The Critics Respond, Part Thirty-Four

steeversnitch

What would you call somebody who turns down a challenge to a race then tries to snitch on you to your employer? You’d call that person a coward, if not worse.

Yamaha’s Bruce Steever is a coward, if not worse.

And he has wayyyyy too many skeletons in his closet to be a snitch.

Let’s take a look.


A few years ago, I wrote a quick column about “darksiding”, which is the practice of putting car tires on the back wheel of touring motorcycles. Darksiding is a very controversial topic in the motorcycling community, but nearly everybody who has tried it is sticking with it.

My column neither endorses nor attacks darksiding. Instead, I discuss the fact that the much larger market and faster product-iteration cycles associated with the auto-tire business as compared to the motorcycle-tire business is permitting auto tires to advance at a faster rate. Nowhere in the article do I tell people to put a car tire on their Goldwings.

But my value-neutral stance on the issue didn’t sit well with self-styled motorcycling-industry Bruce Steever. He and Wes Siler decided to “school” me on my Facebook page. The idea of me taking any “schooling” from these two borders on the vomit-inducingly hilarious. Both of them are casual riders at best, with no competition experience whatsoever. Wes is primarily known for crashing a motorcycle and posing with a dog; Steever is primarily known for, uh, a couple of fawning interviews in Motorcycle Consumer News.

So I told them to fuck off, and then I challenged them to meet me for a 250cc road race in 2015. Neither of them accepted, because they’re not the kind of people who do well in actual competition. Racing has a way of humbling loud-mouthed dipshit wannabes. So I went racing without them — and got a broken tibial plateau for my trouble. That’s okay. I’d rather my son see me limping around for the rest of my life than have to tell him that I was too afraid to compete.

Steever’s way of coping with this humiliation was uniquely bitch-made; he complained to Facebook that I wasn’t using my “real name” on Facebook, which led FB to close my account. Good riddance. I can’t say I was even that angry with him about it; he did me a favor of sorts. Gave me back a few hours a week to ride motorcycles.

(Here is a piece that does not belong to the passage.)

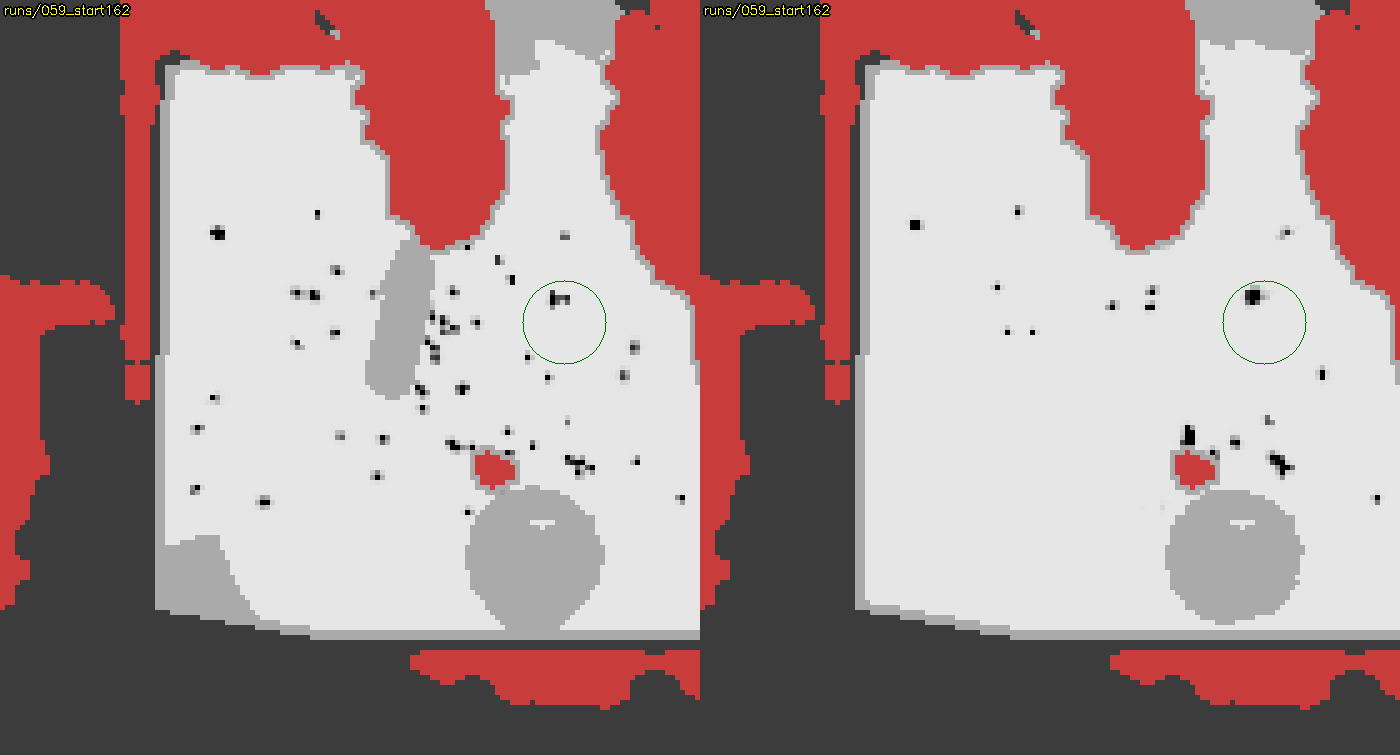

Yesterday, Steever got on Jalopnik and started passive-aggressively begging Patrick George for a job. Which is odd, because Steever already has a job as the guy who washes out jockstraps for real racers at Yamaha. He’s always talking about Yamaha — that is, when he’s not libeling the competition and insulting their customers. So I called him on being a snitch, at which point he revealed that he’d contacted R&T and tried to get them to can me!

I assume that everybody reading this blog knows the difference between being a man and being a snitch. A man responds to aggression with courage. A snitch responds to humiliation with sneaky behavior. Bruce Steever should be ashamed of himself. Yamaha should be ashamed to have him working there. But there’s no way I’d call Yamaha and try to get him fired. That would be pathetic.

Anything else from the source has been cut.